Garmin: il fitness è mentale e fisico e passa dallo smartwatch

Nella video intervista con Silvia Lorenzini si parte dal concetto di fitness definendo una sorta di perimetro, rappresentato dall’insieme di attività che “fanno stare bene”. Questo perimetro si supera sostanzialmente quando si cerca la performance nello sport prescelto, sia esso il running o qualsiasi altra disciplina (dallo yoga alla palestra e via discorrendo). Lo smartwatch di Garmin, spiega Lorenzini, è in grado di supportare l’utente in questo passaggio da un uso più lifestyle del dispositivo a uno più dedicato all’impostazione di obiettivi e al superamento degli stessi in un’ottica di prestazione personale sempre migliore.

Gli asset su cui si basano gli smartwatch per il fitness di Garmin sono sostanzialmente tre: elevata qualità e precisione dei dati raccolti, semplicità di utilizzo e l’app Connect, che trasforma il monitoraggio in informazioni utili a conoscersi meglio. Tutto ciò poggia su un’interfaccia, nel caso del Venu 2 Plus addirittura basata sul touchscreen, che consente di tenere costantemente sott’occhio le informazioni importante e di accedere altrettanto agilmente a quelle più particolari e specifiche.

Il caso eclatante portato da Lorenzini è Garmin Pay, perfetto per perfezionare pagamenti usando lo smartwach, senza mettere mano alla borsa e nelle tasche, così da risolvere agilmente la corresponsione di denaro in negozio, al caffè e così via.
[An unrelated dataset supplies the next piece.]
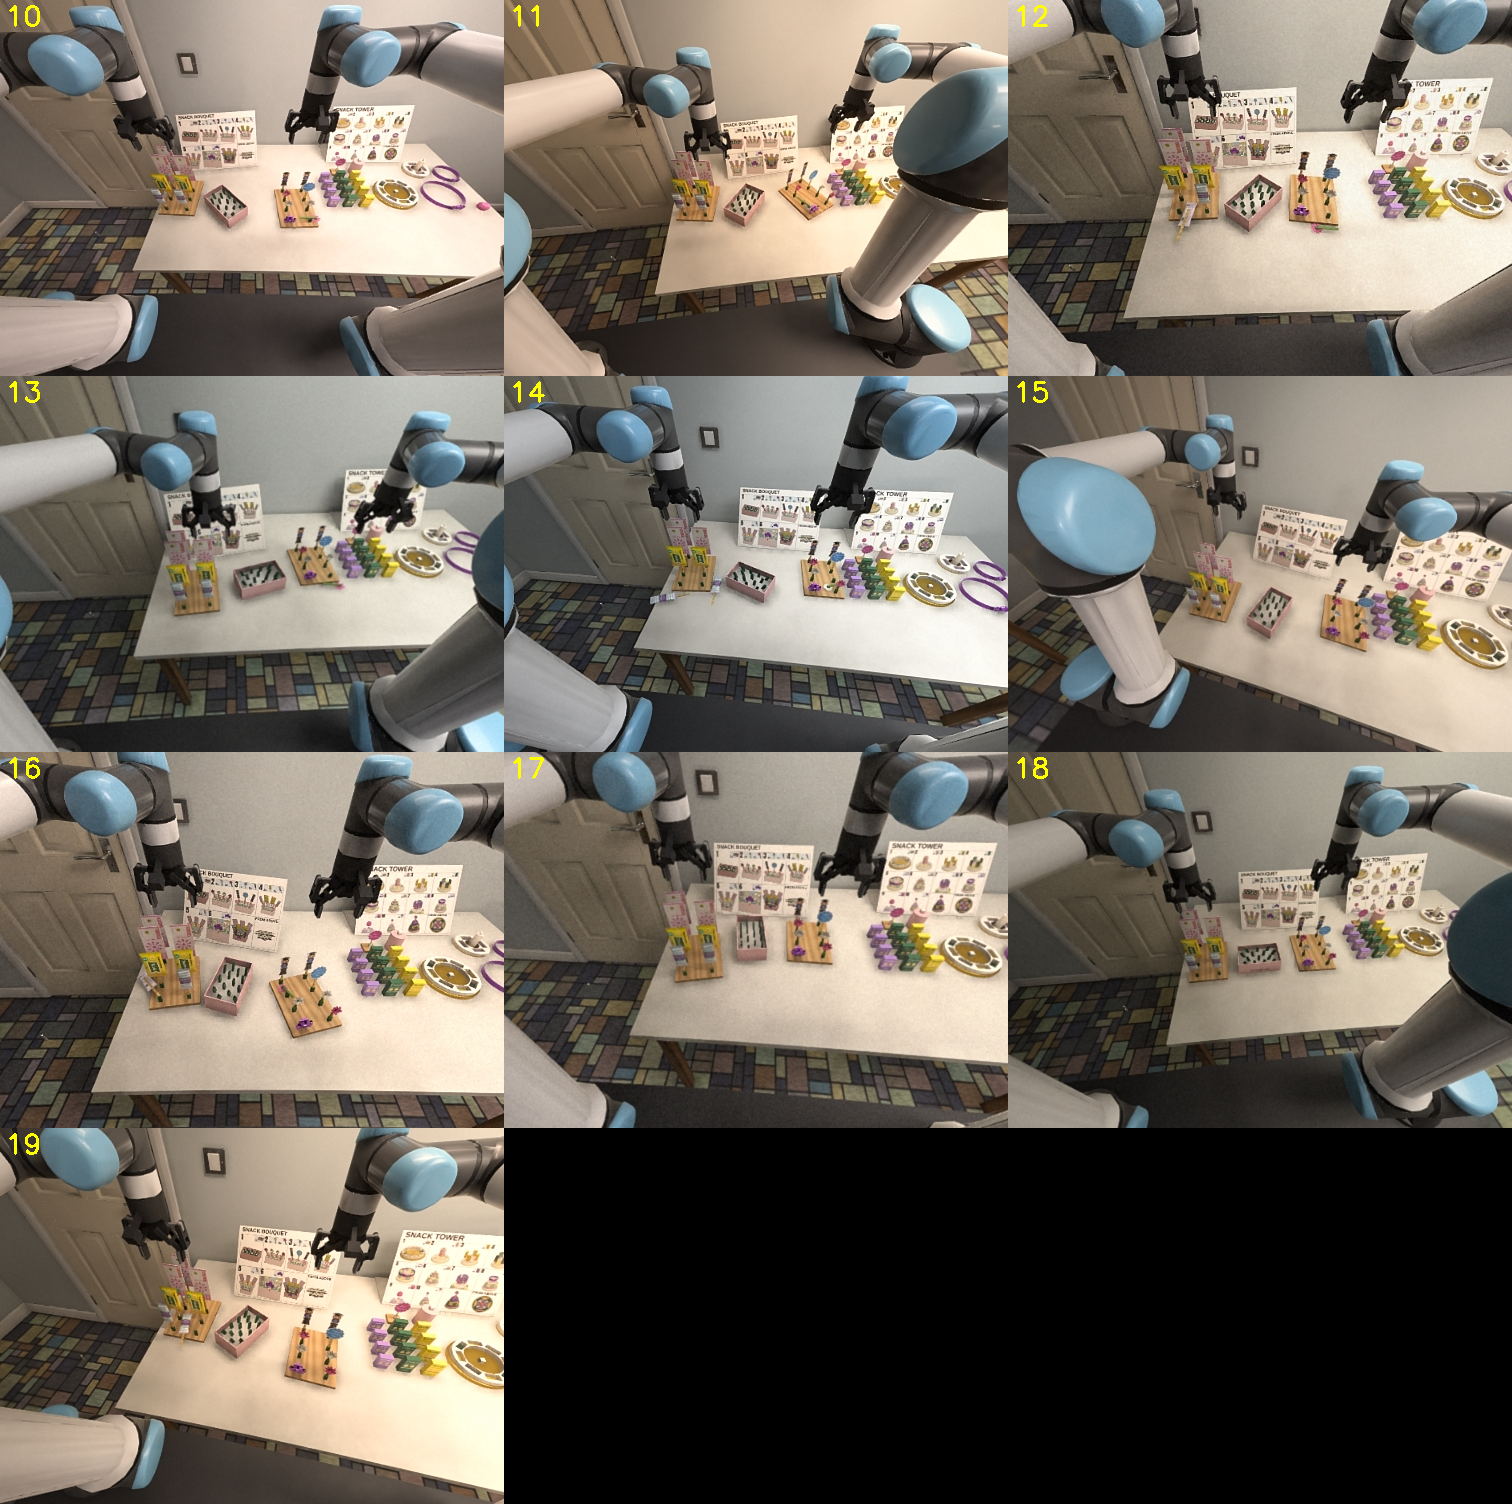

Garmin Pay si configura dall’app Connect ed è compatibile attraverso lo smartwatch con qualsiasi Pos abilitato contactless.

La chiacchierata con Lorenzini spazia inoltre sulle funzioni dedicate alle donne, per il monitoraggio del ciclo e non solo, e alle indicazioni degli strumenti integrati sugli smartwatch di Garmin suddivisi tra quelli più utili e quelli meno conosciuti.

Per poi concludersi con il racconto di una “giornata tipo” di Silvia Lorenzini scandita dall’utilizzo dello smartwatch Venu 2 Plus in occasioni ben specifiche nel quale è importante verificare tanto lo stato di forma, quanto quello di defaticamento dovuto allo stress oppure all’ottimizzazione del sonno.